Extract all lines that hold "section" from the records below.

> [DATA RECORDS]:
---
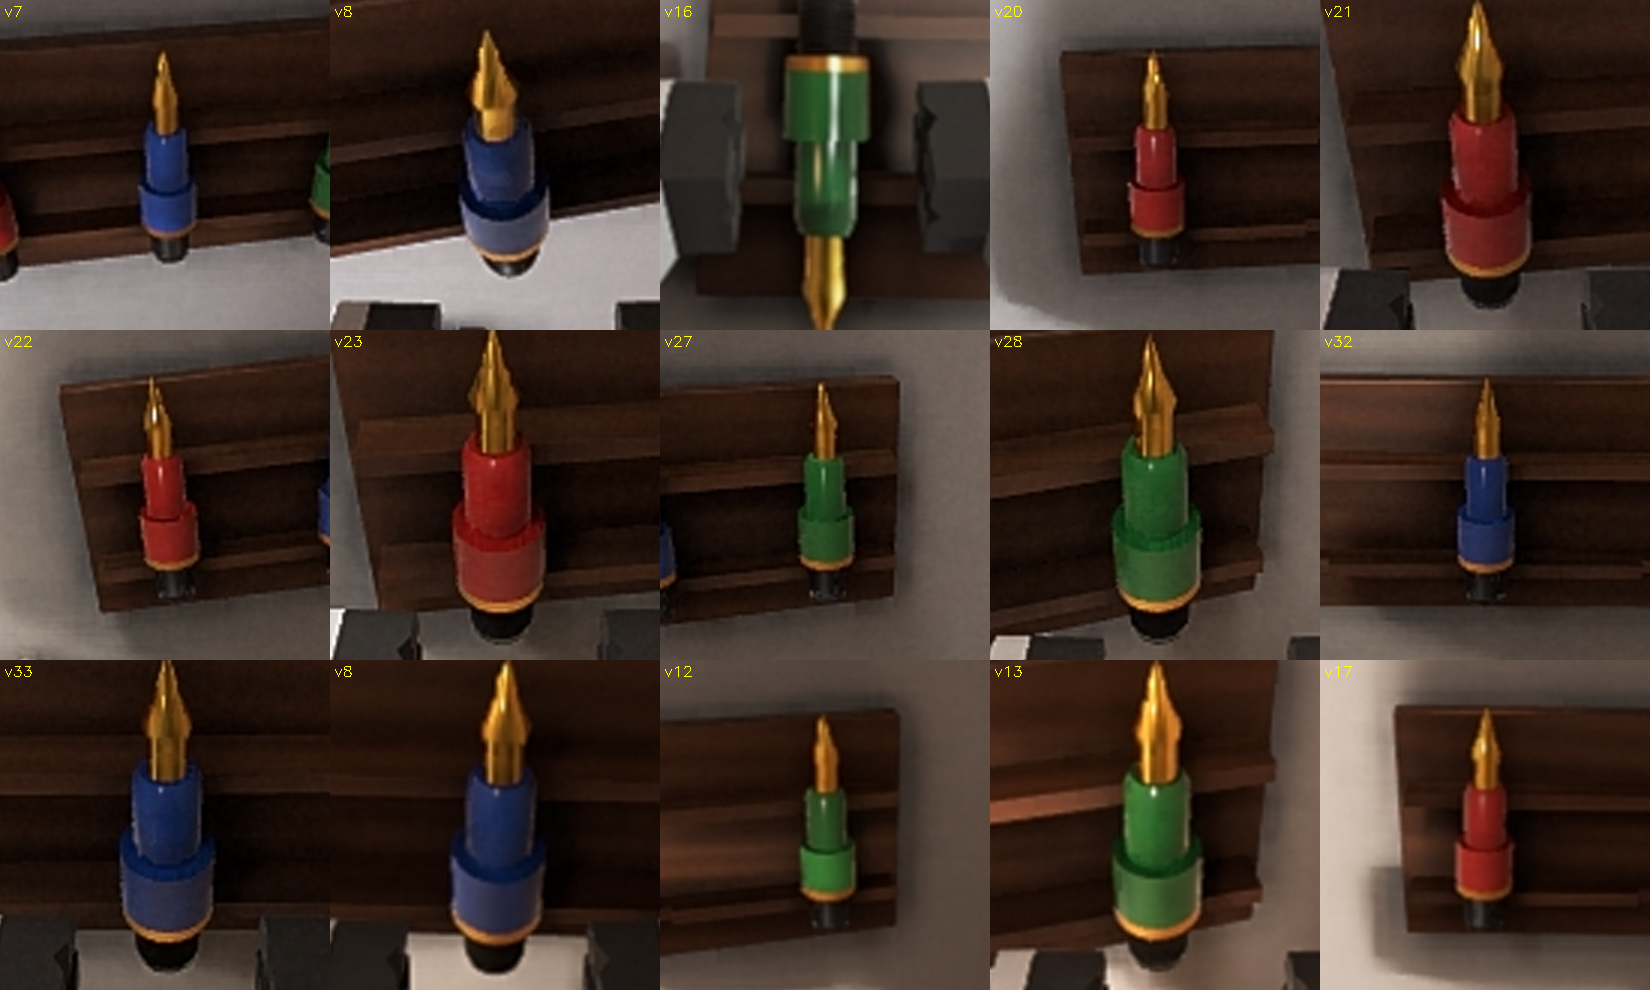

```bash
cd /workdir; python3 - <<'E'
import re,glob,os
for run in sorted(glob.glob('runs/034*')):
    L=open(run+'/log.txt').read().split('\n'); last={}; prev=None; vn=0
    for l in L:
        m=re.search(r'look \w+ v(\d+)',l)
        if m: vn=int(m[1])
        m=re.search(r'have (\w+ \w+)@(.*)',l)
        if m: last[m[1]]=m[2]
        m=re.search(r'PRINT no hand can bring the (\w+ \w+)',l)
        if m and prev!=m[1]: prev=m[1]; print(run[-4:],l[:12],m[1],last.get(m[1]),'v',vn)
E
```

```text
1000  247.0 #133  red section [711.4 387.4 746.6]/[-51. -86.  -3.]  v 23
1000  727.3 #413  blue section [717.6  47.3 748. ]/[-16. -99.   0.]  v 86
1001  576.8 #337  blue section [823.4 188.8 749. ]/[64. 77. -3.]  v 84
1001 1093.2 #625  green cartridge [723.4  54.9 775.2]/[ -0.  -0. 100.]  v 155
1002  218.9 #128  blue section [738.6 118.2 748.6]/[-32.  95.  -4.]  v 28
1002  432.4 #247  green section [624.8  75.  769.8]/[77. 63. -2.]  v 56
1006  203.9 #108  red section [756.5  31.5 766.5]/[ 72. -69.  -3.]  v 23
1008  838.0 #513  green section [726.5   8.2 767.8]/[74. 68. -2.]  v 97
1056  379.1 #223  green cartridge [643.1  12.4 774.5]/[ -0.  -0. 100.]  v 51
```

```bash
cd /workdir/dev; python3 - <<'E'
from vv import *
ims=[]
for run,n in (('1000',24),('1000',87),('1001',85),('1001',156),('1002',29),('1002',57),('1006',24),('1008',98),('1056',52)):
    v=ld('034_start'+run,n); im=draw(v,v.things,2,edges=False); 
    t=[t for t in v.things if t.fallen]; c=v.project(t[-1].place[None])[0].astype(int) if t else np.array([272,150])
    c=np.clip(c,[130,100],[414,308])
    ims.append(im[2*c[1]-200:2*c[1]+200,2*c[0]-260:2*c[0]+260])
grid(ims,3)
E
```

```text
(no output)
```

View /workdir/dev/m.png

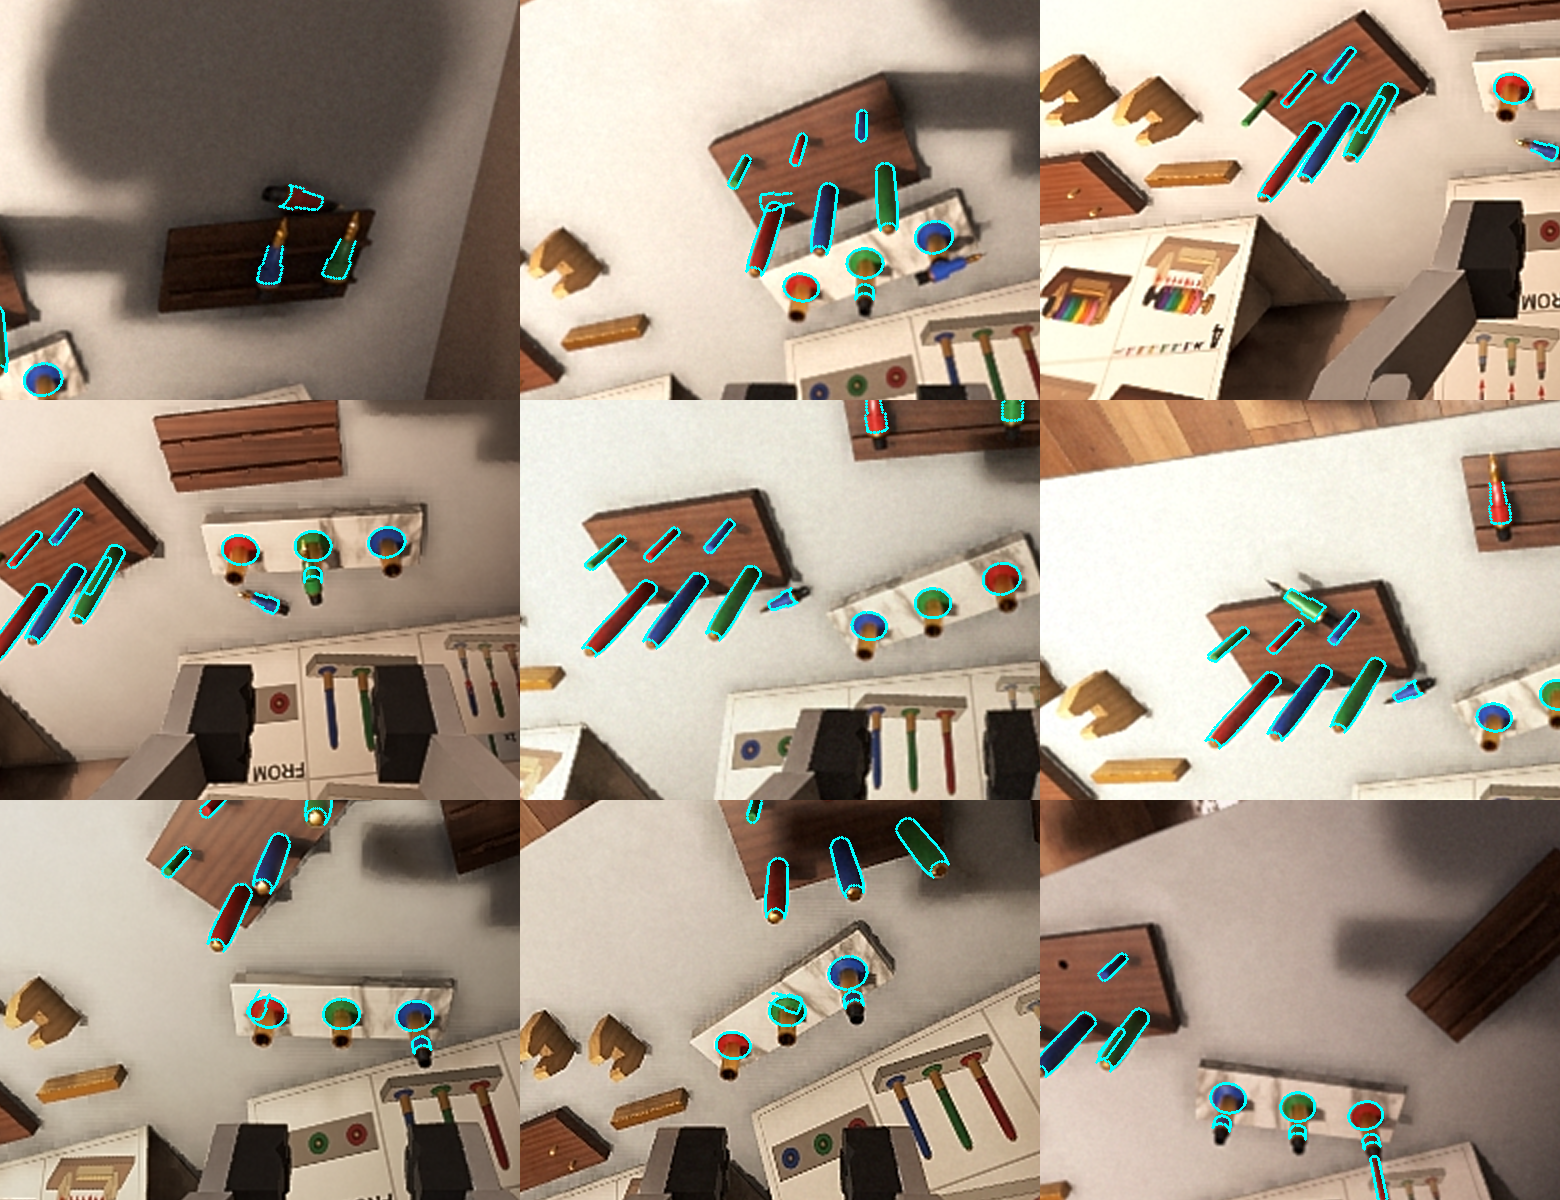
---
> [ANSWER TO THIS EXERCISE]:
1000  247.0 #133  red section [711.4 387.4 746.6]/[-51. -86.  -3.]  v 23
1000  727.3 #413  blue section [717.6  47.3 748. ]/[-16. -99.   0.]  v 86
1001  576.8 #337  blue section [823.4 188.8 749. ]/[64. 77. -3.]  v 84
1002  218.9 #128  blue section [738.6 118.2 748.6]/[-32.  95.  -4.]  v 28
1002  432.4 #247  green section [624.8  75.  769.8]/[77. 63. -2.]  v 56
1006  203.9 #108  red section [756.5  31.5 766.5]/[ 72. -69.  -3.]  v 23
1008  838.0 #513  green section [726.5   8.2 767.8]/[74. 68. -2.]  v 97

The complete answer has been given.